Knirpse sperren LehrerInnen aus

■ Unterrichtsboykott an allen Grundschulen im Bremer Osten / „BringFriede zum FC Bayern“

An allen sechs Grundschulen im Bremer Osten ist schulfrei. Gestern starteten die Knirpse und ihre Eltern einen Unterrichtsboykott. In den Schulen Andernacher, Düsseldorfer, Uphuser Straße, denen am Pfälzer und am Ellenerbrokweg und der Grundschule Osterholz wurden dafür Transparente gemalt, was die Pinsel hergaben. Das schönste schaffte eine tadellose Verbindung von Fußball und Politik: „Otto, komm zurück, BringFriede zum FC Bayern“. Das Sparprogramm im Schulbereich würde dazu führen, daß viele Betreuungs- und Förderangebote gerade für die SchülerInnen wegfallen müßten, die es am schwersten haben, so die Kritik. Und einige Grundschulen müßten sich darauf einstellen, daß sie für manche erste Klasse im nächsten Schuljahr keine Klassenlehrerin haben. Heute setzten die Kinder ihre Protestaktionen mit einem Sternmarsch zum Ortsamt fort, eine Elterndelegation will beim Senat vorsprechen.

Der Bremer Osten entwickelt sich immer mehr zum sozialen Brennpunkt, „viele unserer Kinder werden sich selbst überlassen“, sagt Gaby Nickel, Schulelternsprecherin am Ellenerbrokweg. „Viele Eltern sind nicht nur arbeits- sondern auch perspektivlos und nicht in der Lage, mit ihren Kindern umzugehen.“ Mit erheblichen Folgen für den Schulalltag. „Die Anteile von Erziehung und Unterricht liegen mittlerweile bei 50:50“, sagt der Ellenerbrok-Schulleiter Harald Bloch.
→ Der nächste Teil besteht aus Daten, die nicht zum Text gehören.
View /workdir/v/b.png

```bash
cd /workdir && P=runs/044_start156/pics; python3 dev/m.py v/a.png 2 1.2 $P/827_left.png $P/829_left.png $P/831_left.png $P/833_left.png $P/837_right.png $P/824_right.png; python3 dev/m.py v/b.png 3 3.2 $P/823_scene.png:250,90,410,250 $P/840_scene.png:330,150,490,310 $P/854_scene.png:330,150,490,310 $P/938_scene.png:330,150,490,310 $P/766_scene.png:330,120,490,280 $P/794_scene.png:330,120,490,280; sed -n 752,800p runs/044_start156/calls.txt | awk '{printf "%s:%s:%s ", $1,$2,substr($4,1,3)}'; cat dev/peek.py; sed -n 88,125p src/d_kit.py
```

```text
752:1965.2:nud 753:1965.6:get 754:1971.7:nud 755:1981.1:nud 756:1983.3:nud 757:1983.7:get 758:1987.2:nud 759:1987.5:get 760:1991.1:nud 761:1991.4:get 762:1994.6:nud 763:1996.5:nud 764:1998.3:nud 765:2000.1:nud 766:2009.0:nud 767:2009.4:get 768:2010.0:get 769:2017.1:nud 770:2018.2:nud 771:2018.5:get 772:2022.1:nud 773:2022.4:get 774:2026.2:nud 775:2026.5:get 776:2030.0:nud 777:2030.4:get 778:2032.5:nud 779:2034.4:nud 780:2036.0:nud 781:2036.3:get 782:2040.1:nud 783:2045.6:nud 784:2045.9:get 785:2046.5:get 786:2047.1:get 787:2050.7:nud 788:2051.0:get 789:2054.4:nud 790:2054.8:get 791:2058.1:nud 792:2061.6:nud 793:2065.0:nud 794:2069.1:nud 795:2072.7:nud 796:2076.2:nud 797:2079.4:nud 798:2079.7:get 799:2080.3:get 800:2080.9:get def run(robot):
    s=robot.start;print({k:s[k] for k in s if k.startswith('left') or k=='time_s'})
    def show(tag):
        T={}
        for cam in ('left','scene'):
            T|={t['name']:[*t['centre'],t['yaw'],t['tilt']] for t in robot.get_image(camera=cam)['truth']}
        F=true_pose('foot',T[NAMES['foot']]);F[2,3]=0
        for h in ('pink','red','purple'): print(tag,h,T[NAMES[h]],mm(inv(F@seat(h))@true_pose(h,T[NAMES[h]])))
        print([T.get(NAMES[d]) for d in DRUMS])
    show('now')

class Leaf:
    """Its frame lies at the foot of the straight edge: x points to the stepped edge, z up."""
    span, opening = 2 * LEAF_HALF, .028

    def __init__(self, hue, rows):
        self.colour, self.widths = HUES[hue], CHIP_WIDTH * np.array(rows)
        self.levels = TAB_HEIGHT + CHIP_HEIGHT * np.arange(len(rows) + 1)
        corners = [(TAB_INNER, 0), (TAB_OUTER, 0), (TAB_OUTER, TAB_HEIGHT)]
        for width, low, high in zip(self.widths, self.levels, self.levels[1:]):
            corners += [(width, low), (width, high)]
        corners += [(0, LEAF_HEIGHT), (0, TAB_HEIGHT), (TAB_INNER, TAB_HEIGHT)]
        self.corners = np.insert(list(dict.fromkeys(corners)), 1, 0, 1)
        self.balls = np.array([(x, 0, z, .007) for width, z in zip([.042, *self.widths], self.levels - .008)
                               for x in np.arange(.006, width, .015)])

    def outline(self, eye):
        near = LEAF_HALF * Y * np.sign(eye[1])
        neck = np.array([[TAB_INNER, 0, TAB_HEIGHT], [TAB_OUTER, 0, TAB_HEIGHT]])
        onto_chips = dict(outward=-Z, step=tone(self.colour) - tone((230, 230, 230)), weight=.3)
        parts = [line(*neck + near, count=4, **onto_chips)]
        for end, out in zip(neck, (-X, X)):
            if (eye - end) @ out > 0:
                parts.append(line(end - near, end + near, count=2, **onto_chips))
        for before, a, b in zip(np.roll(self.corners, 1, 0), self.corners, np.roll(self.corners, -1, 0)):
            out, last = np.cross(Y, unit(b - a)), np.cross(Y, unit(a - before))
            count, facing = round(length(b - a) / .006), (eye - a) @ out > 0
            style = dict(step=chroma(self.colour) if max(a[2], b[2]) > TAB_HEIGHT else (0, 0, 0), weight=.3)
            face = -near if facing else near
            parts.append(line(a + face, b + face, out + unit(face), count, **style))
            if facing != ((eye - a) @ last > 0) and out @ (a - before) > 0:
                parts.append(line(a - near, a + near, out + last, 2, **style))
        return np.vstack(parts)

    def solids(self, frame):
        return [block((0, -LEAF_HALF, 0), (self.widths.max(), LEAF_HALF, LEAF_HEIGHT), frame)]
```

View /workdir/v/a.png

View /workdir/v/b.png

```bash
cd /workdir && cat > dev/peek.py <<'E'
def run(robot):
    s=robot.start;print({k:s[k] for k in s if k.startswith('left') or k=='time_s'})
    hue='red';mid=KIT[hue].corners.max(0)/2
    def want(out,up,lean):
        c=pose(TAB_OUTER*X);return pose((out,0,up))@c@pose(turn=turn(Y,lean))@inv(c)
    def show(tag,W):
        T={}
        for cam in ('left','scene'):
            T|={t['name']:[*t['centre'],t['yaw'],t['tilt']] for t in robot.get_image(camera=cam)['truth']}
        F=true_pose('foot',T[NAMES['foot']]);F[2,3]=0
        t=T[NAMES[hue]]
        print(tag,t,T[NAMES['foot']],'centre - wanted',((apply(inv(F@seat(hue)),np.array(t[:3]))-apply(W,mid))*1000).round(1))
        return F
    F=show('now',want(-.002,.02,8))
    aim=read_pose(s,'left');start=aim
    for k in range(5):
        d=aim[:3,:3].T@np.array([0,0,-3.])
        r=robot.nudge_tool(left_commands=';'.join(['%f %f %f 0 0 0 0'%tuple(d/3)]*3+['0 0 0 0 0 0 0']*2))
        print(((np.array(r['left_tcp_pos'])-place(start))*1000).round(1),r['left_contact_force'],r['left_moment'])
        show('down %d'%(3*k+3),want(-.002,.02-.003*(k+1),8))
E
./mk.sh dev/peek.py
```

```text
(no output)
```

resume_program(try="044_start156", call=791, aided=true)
Da ist seine Schule kein Einzelfall. „Bei uns stehen viele Kinder schon um viertel vor sieben vor der Tür, weil sie zu Hause rausgeschmissen werden, und andere dürfen sich vor 15 Uhr nicht wieder blicken lassen“, erzählt Lizzie Most-Werbeck, Elternsprecherin von der Düsseldorfer Straße.

Noch sichert die Personalausstattung einen halbwegs geregeltes Schulleben, aber mit dem Ende des Schuljahres laufen einige Verträge aus, die im letzten Jahr nur mit einem Jahr Laufzeit geschlossen worden waren. Diese LehrerInnen zum Teil in ersten Klassen eingesetzt – und niemand weiß, wie die Klassen weitergeführt werden können.

Noch dramatischer ist allerdings die Lage bei der Betreuung der Problemfälle. Ursprünglich war geplant, die „Sonderbedarfe“ der Schulen ganz einzustampfen. Das hätte den Osten besonders hart getroffen. Über diese Sonderbedarfe sollen zum Beispiel SchülerInnen gefördert werden, die nicht Deutsch als Muttersprache gelernt haben. Das sind beispielsweise an der Grundschule Pfälzer Weg rund zwei Drittel, davon jeweils zur Hälfte Ausländer- und Aussiedlerkinder. Die Sonderbedarfe werden nun nicht angetastet, dafür werden flächendeckend die „Grundbedarfe“ um drei Prozent gekürzt. Doch auch damit fallen Fördermaßnahmen flach. Wenn sich an den Sparbeschlüssen nichts ändert, dann steht beispielsweise für die Kinder aus der Schule Düsseldorfer Straße die Betreuung nach dem Unterricht auf der Kippe, sagt Lizzie Most-Werbeck. „Die es am nötigsten haben, läßt man allein“, ärgert sich Gaby Nickel.

Die Reaktionen der Bildungsbehörde auf den Protest sind eher ernüchternd. Daß sich an den Kürzungen der Grundversorgung etwas ändert, das sei unwahrscheinlich, sagte gestern eine Sprecherin der Bildungssenatorin Bringfriede Kahrs. „Aber unser erklärtes Ziel ist es, die Stellen zu entfristen.“ Die Senatorin selbst ließ mitteilen, daß die Grundschulen in der vergangenen Jahren noch „verhältnismäßig gut weggekommnen“ seien. J.G.